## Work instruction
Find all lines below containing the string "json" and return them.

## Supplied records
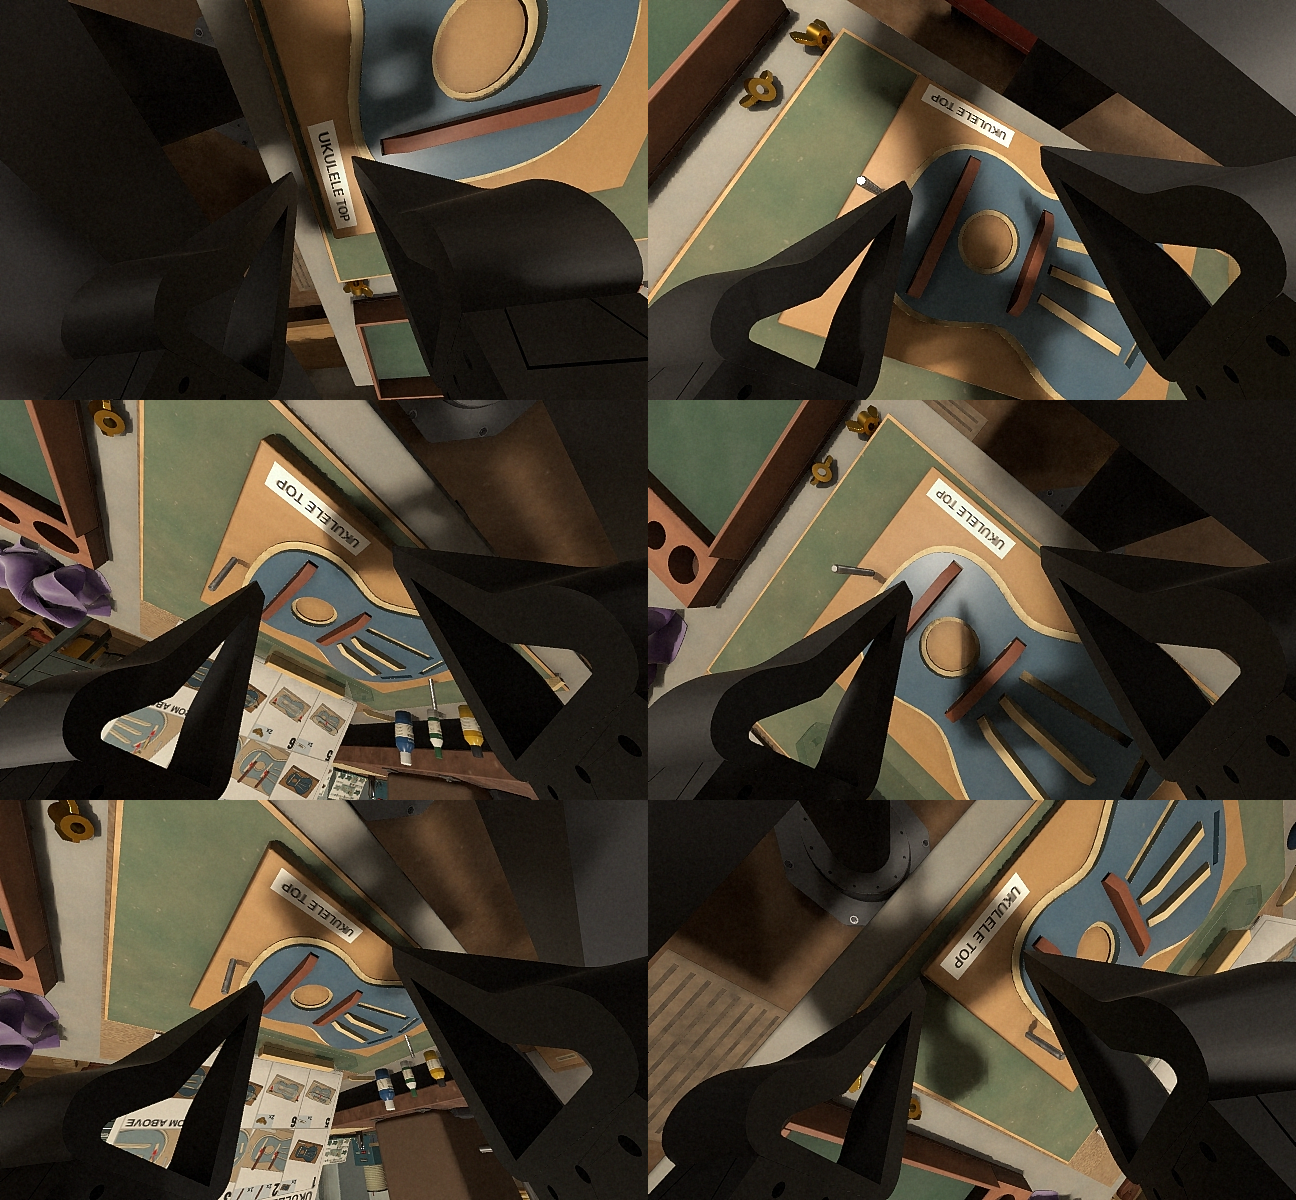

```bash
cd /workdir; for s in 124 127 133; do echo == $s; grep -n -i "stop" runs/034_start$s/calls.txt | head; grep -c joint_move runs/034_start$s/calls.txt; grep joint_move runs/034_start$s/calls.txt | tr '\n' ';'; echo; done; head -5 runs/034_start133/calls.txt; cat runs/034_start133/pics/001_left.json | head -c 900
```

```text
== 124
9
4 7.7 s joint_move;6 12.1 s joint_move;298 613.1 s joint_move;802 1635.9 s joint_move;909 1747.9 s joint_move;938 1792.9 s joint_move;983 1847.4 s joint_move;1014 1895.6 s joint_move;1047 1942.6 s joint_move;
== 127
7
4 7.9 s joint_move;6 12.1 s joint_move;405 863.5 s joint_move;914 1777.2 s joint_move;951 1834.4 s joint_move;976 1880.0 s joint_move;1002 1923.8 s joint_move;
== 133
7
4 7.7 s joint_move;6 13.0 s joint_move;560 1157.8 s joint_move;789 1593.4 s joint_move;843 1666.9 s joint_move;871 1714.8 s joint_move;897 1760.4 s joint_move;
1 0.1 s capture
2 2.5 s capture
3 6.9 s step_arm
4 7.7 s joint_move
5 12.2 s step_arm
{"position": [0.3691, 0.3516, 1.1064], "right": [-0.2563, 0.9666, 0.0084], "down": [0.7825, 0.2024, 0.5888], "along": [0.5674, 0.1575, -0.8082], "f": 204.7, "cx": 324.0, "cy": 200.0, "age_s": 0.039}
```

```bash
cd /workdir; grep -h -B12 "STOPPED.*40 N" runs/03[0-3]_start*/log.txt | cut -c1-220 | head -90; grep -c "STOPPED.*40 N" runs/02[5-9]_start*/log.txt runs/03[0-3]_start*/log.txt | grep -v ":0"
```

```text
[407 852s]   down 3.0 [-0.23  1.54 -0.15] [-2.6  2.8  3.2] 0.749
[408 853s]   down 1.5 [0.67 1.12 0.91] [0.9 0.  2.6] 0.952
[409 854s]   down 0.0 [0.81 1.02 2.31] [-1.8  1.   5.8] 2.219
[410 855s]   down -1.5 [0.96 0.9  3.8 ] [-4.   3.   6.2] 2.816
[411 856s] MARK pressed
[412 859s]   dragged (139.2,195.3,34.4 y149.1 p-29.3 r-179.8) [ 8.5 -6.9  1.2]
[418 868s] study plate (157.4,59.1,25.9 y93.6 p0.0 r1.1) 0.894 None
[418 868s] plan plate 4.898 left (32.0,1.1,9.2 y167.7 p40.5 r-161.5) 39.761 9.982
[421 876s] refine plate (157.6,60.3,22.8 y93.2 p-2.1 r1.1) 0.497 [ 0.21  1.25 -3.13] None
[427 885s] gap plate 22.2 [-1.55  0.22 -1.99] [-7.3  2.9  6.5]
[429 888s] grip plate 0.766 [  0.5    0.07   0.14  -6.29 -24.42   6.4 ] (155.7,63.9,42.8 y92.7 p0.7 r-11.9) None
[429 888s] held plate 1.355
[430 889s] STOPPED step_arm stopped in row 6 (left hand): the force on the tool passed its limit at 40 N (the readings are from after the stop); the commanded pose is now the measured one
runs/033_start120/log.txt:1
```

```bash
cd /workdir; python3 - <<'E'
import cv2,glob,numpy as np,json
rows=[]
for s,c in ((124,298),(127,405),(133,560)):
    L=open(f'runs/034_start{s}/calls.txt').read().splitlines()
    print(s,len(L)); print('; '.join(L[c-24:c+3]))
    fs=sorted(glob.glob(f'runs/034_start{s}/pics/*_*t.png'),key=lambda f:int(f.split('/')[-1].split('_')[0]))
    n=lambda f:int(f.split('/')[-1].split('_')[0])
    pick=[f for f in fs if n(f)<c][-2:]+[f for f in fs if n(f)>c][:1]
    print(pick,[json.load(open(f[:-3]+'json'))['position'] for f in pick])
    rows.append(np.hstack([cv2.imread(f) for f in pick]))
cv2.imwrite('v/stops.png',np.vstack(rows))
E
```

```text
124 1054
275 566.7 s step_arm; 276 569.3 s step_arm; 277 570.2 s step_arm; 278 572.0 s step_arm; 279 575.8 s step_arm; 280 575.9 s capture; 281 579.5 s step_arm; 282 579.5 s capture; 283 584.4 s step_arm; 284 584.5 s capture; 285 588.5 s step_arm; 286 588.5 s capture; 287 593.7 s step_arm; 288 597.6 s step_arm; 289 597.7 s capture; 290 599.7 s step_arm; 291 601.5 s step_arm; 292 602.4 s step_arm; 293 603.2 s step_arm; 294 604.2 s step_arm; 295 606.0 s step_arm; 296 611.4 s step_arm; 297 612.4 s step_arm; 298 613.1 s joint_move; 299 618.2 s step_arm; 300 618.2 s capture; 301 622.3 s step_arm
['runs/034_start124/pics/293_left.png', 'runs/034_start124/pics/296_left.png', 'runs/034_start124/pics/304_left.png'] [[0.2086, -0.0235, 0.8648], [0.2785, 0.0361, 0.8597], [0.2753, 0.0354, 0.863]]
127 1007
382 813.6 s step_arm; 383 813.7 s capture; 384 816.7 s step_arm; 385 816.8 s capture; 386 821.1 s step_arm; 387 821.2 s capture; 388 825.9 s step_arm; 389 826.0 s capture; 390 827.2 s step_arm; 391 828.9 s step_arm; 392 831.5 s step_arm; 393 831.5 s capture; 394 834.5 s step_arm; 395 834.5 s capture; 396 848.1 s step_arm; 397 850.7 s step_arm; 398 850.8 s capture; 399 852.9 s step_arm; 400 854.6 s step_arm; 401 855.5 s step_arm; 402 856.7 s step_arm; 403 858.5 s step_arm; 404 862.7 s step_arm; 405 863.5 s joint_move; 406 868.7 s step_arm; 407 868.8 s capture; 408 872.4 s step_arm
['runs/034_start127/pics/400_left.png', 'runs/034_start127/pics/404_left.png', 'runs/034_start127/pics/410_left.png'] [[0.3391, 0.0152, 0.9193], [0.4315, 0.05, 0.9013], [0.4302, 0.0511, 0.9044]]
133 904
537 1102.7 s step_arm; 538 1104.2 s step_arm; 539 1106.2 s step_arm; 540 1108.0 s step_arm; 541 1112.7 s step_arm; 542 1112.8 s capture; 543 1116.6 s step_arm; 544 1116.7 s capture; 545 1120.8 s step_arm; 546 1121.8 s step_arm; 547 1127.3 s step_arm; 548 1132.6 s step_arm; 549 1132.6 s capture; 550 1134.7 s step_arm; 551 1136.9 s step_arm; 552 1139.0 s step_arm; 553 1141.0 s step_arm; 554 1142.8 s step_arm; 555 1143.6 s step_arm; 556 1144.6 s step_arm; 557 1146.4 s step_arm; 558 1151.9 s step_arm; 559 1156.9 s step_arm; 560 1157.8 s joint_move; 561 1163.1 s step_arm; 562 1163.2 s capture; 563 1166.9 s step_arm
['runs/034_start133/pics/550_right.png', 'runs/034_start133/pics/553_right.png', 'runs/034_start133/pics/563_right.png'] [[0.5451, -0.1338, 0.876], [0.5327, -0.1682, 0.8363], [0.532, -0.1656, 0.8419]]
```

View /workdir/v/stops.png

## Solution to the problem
cd /workdir; for s in 124 127 133; do echo == $s; grep -n -i "stop" runs/034_start$s/calls.txt | head; grep -c joint_move runs/034_start$s/calls.txt; grep joint_move runs/034_start$s/calls.txt | tr '\n' ';'; echo; done; head -5 runs/034_start133/calls.txt; cat runs/034_start133/pics/001_left.json | head -c 900
import cv2,glob,numpy as np,json
    print(pick,[json.load(open(f[:-3]+'json'))['position'] for f in pick])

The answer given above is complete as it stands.